Community
A soldier returns home
Commander Tim Stoner of the U.S. Army National Guard returned home last week from a 10-month tour in Iraq, and was greeted by his four children wearing T-shirts that read “My Dad Rocks.” Tim, 38, had not seen his wife, Tiffany, and his kids in 400 days. Now settled back in their Zionsville home, he said he is practicing an “exercise in deceleration,” going from 110 mph to 0 mph.
Tim was the commander of Charlie Company, a MEDEVAC unit, and the Taskforce Commander of that company and Delta Company, a maintenance unit. The two companies combined are referred to as task force DUSTOFF. Simply put, he mainly flew Blackhawk helicopters to help wounded soldiers.
“Getting to save our soldiers’ lives is immensely satisfying,” Tim said. He said the experience transformed his respect for human life.

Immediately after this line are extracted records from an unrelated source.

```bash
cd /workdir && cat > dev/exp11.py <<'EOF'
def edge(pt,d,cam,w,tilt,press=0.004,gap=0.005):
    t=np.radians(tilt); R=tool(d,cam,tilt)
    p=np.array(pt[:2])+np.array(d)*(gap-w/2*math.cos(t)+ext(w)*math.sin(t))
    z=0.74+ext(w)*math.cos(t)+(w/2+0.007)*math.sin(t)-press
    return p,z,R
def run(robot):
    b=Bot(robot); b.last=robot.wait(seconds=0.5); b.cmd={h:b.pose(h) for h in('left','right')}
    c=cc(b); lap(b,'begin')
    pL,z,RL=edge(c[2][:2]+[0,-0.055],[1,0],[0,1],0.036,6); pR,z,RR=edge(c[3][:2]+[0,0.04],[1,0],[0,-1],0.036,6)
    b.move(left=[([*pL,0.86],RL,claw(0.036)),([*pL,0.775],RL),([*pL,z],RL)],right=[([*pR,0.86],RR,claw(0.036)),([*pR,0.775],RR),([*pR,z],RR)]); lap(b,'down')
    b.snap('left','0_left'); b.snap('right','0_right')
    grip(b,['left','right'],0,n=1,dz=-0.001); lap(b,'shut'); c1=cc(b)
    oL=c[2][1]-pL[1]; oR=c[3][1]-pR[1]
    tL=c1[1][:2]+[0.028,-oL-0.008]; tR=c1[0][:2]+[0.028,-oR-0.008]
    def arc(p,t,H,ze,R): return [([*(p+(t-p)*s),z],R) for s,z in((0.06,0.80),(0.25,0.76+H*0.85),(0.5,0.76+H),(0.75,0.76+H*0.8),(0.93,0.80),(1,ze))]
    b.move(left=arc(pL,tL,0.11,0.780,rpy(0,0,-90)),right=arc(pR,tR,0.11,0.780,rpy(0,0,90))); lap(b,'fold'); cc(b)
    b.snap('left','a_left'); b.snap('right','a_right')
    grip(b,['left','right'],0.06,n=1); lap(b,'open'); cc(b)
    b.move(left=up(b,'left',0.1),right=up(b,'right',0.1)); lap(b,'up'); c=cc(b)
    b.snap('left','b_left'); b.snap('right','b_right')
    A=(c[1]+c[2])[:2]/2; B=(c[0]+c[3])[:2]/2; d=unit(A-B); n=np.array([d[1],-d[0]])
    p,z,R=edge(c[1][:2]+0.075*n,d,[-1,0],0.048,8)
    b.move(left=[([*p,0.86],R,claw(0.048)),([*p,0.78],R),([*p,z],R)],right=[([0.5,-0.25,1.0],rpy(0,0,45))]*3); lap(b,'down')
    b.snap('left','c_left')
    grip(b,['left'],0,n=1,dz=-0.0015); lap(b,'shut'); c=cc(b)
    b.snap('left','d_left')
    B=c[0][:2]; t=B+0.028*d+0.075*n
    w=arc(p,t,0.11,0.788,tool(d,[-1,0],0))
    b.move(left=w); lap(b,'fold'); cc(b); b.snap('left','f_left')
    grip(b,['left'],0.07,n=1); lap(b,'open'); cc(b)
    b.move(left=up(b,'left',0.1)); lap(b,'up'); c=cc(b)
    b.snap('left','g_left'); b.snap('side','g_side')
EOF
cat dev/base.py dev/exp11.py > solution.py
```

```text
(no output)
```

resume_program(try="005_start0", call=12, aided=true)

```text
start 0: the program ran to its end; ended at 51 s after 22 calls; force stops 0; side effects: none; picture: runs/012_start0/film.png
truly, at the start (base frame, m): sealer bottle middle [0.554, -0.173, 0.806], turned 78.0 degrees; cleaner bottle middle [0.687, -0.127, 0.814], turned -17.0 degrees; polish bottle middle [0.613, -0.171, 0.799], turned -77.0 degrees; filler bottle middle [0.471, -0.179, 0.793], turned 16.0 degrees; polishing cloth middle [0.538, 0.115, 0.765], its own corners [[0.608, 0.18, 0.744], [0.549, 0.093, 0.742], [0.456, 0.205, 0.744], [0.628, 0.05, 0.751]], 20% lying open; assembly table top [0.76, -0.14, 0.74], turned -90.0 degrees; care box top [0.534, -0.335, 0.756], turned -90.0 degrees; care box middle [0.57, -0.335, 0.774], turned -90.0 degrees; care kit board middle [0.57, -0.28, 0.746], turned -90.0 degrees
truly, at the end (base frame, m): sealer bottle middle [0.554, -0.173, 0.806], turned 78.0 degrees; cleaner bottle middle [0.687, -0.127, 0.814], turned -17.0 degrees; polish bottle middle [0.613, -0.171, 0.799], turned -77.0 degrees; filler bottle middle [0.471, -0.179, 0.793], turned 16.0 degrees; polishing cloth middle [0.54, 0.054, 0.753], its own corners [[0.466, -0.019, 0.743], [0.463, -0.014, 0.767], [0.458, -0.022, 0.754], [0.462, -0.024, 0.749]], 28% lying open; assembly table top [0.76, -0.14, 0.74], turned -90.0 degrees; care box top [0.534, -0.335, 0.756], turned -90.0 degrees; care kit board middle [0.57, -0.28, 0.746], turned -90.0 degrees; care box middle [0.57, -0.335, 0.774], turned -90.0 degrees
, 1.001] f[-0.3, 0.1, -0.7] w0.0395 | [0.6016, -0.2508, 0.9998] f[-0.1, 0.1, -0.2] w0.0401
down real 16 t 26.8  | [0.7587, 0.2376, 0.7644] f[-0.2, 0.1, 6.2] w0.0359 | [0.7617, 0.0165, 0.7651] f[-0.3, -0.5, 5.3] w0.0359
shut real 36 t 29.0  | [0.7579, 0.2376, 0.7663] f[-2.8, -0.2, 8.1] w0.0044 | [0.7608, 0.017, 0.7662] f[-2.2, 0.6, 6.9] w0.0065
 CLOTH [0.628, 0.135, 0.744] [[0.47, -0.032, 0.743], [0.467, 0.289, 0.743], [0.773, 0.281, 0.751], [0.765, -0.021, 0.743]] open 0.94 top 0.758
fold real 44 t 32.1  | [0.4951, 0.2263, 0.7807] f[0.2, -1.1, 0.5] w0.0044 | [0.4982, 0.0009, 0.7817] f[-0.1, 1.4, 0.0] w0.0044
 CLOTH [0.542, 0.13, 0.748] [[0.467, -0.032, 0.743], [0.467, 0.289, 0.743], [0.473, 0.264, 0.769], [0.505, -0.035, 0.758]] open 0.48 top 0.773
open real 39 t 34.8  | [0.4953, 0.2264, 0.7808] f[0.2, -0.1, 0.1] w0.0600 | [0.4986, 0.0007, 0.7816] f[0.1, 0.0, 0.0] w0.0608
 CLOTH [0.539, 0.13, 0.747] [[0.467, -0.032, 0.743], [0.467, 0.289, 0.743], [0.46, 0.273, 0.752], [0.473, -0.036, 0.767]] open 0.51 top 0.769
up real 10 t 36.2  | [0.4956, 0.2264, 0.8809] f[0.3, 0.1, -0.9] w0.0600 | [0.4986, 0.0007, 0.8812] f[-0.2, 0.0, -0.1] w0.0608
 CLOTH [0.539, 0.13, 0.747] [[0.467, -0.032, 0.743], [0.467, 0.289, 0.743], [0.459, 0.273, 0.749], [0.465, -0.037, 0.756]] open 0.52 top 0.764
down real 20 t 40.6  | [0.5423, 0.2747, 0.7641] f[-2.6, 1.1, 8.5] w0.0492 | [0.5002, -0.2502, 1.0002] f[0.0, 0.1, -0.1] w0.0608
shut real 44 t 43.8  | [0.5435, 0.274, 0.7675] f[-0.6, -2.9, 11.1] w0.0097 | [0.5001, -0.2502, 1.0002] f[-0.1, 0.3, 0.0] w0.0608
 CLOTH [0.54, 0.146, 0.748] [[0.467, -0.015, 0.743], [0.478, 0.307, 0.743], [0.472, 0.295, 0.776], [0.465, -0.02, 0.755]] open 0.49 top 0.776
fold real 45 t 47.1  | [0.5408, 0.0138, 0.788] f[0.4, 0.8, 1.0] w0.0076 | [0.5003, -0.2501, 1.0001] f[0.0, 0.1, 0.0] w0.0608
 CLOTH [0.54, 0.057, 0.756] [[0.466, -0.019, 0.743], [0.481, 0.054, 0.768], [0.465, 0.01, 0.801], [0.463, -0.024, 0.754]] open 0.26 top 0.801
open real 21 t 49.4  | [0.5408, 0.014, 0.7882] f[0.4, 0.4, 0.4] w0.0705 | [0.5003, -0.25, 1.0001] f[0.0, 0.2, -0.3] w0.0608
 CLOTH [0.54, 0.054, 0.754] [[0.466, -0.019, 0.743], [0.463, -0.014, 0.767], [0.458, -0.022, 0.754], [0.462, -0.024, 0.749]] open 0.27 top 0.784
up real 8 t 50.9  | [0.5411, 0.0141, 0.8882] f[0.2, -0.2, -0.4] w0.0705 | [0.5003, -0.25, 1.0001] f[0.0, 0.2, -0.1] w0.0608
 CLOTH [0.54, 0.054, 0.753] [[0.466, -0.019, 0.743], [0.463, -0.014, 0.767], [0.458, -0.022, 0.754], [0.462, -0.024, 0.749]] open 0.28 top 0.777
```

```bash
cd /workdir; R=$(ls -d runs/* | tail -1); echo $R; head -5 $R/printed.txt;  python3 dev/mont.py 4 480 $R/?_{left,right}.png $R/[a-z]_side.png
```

Tim wasn’t always a pilot, though. He joined the National Guard at 18 to take advantage of the GI Bill. He served the typical one weekend a month and two weeks in the summer as a general infantry guy. He graduated from Ball State University with a bachelor’s degree in finance and marketing and a graduate degree in information and communication sciences. He moved to Chicago with Tiffany, whom he met in college, and worked for a large consulting firm while keeping his commitment with the Guard. But he soon decided he wanted to be a pilot — one of the most coveted spots in the Army. He started applying for flight school in 1991, and was finally selected six years later. At 28, Tim had to take a leave of absence from corporate America to get through rigorous flight school and fly a minimum of eight days a month. He said he compromised sleep and had a nonexistent social life.
Tim and Tiffany Stoner eventually relocated to Zionsville where Tiffany said they found the small town feel they were looking for. Tim worked for Fusion Alliance, a technology services company, and Tiffany followed her passion for photography, working for nathaniel edmunds Photography. The Stoners started a family and would have two boys and two girls. Briggs, 6, Gage 2, and twins Campbell and Emerson, 8 months, were all too young to understand what it meant when their dad was deployed to Iraq in May 2007. Tim said he told his oldest son, Briggs, that “Daddy has to go fly his Blackhawk to save the soldiers,” but he promised him he would be back for his seventh birthday.
The Stoners had heard “whisperings” that Tim might be deployed, and in late summer 2006 was told he would be flying to Washington D.C. for a National Guard drill. But Tim expected he would be told he was going to Iraq. Thirty Commanders were brought to a secret briefing room in the National Guard headquarters and informed of their deployment.
“When I heard we were going, I didn’t think twice,” Tim said.
But the Stoner family had a lot to consider: finances, wills, bank accounts and kids. And, of course, the emotional stress on the family. When Tim left for Iraq the family had plenty of time to get their “business stuff” in order, but they now had four children, the oldest child only 6 years old.
“Dealing with these children, I was having a war of my own over here,” Tiffany joked.
She fully supported her husband serving in Iraq, and found support of her own through family, neighbors, Bible study and the blog she and Tim started. Though they kept in touch through phone calls and e-mails, it was the blog, www.lettersfromtim.com, that really kept them connected. And, Tiffany said, it hit home with hundreds of people she didn’t even know. With 500 to 600 people a day on the blog, she heard from bloggers as far away as Europe and India.
The last entry on the blog, entitled “Imagine,” read:
“Imagine the six most content people in the world right now … four kids smiling from ear-to-ear, yelling for their dad’s attention, a mother that finally has some reinforcement and an enormous weight lifted off of her shoulders with the security of her partner out of a war zone, and a father relieved to be home but completely satisfied with a successful mission of bringing 150 soldiers home alive.”
Tim said his mission was accomplished; with 4,000 flight hours and more than 1,000 combat missions, his unit rescued 1,500 soldiers and civilians. And, he said, he would do it again. But for now he said he is enjoying cooking and changing dirty diapers. Honest.